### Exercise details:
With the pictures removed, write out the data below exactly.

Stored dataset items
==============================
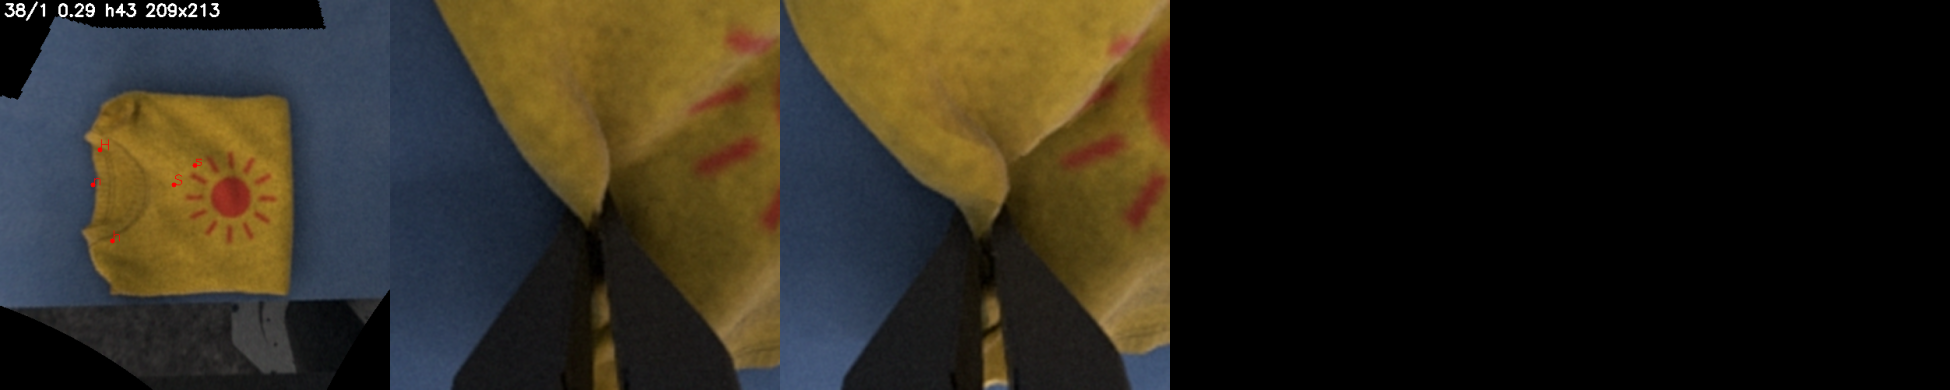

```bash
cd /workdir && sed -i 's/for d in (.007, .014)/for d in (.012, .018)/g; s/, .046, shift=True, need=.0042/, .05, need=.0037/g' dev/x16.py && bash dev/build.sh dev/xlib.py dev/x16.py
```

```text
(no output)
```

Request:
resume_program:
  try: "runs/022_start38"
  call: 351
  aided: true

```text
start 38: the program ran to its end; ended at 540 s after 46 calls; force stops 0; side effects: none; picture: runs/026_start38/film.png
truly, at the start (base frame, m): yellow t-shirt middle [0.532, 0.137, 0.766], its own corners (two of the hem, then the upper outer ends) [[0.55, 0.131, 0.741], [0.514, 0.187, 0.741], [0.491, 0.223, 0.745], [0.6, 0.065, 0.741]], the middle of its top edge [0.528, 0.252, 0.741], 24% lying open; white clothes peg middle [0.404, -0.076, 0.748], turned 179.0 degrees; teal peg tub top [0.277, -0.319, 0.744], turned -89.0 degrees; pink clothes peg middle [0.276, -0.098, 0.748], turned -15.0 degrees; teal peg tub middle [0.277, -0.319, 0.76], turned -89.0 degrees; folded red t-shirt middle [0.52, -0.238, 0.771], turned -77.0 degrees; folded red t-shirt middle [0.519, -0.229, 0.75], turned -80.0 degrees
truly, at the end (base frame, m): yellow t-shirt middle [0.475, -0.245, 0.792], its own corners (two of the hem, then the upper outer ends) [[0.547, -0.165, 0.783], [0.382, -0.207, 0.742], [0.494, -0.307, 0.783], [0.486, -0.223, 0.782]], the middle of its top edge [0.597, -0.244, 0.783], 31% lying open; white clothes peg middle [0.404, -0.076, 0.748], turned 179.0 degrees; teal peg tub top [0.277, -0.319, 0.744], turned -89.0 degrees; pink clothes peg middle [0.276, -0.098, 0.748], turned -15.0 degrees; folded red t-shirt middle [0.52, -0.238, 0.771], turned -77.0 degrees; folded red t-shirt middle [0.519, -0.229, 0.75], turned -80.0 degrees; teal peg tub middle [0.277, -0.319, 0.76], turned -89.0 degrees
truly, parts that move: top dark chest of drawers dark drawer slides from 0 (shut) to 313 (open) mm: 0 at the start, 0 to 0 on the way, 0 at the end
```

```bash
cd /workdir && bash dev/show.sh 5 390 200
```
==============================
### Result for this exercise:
```bash
cd /workdir && sed -i 's/for d in (.007, .014)/for d in (.012, .018)/g; s/, .046, shift=True, need=.0042/, .05, need=.0037/g' dev/x16.py && bash dev/build.sh dev/xlib.py dev/x16.py
```

```text
(no output)
```

Request:
resume_program:
  try: "runs/022_start38"
  call: 351
  aided: true

```text
start 38: the program ran to its end; ended at 540 s after 46 calls; force stops 0; side effects: none; picture: runs/026_start38/film.png
truly, at the start (base frame, m): yellow t-shirt middle [0.532, 0.137, 0.766], its own corners (two of the hem, then the upper outer ends) [[0.55, 0.131, 0.741], [0.514, 0.187, 0.741], [0.491, 0.223, 0.745], [0.6, 0.065, 0.741]], the middle of its top edge [0.528, 0.252, 0.741], 24% lying open; white clothes peg middle [0.404, -0.076, 0.748], turned 179.0 degrees; teal peg tub top [0.277, -0.319, 0.744], turned -89.0 degrees; pink clothes peg middle [0.276, -0.098, 0.748], turned -15.0 degrees; teal peg tub middle [0.277, -0.319, 0.76], turned -89.0 degrees; folded red t-shirt middle [0.52, -0.238, 0.771], turned -77.0 degrees; folded red t-shirt middle [0.519, -0.229, 0.75], turned -80.0 degrees
truly, at the end (base frame, m): yellow t-shirt middle [0.475, -0.245, 0.792], its own corners (two of the hem, then the upper outer ends) [[0.547, -0.165, 0.783], [0.382, -0.207, 0.742], [0.494, -0.307, 0.783], [0.486, -0.223, 0.782]], the middle of its top edge [0.597, -0.244, 0.783], 31% lying open; white clothes peg middle [0.404, -0.076, 0.748], turned 179.0 degrees; teal peg tub top [0.277, -0.319, 0.744], turned -89.0 degrees; pink clothes peg middle [0.276, -0.098, 0.748], turned -15.0 degrees; folded red t-shirt middle [0.52, -0.238, 0.771], turned -77.0 degrees; folded red t-shirt middle [0.519, -0.229, 0.75], turned -80.0 degrees; teal peg tub middle [0.277, -0.319, 0.76], turned -89.0 degrees
truly, parts that move: top dark chest of drawers dark drawer slides from 0 (shut) to 313 (open) mm: 0 at the start, 0 to 0 on the way, 0 at the end
```

```bash
cd /workdir && bash dev/show.sh 5 390 200
```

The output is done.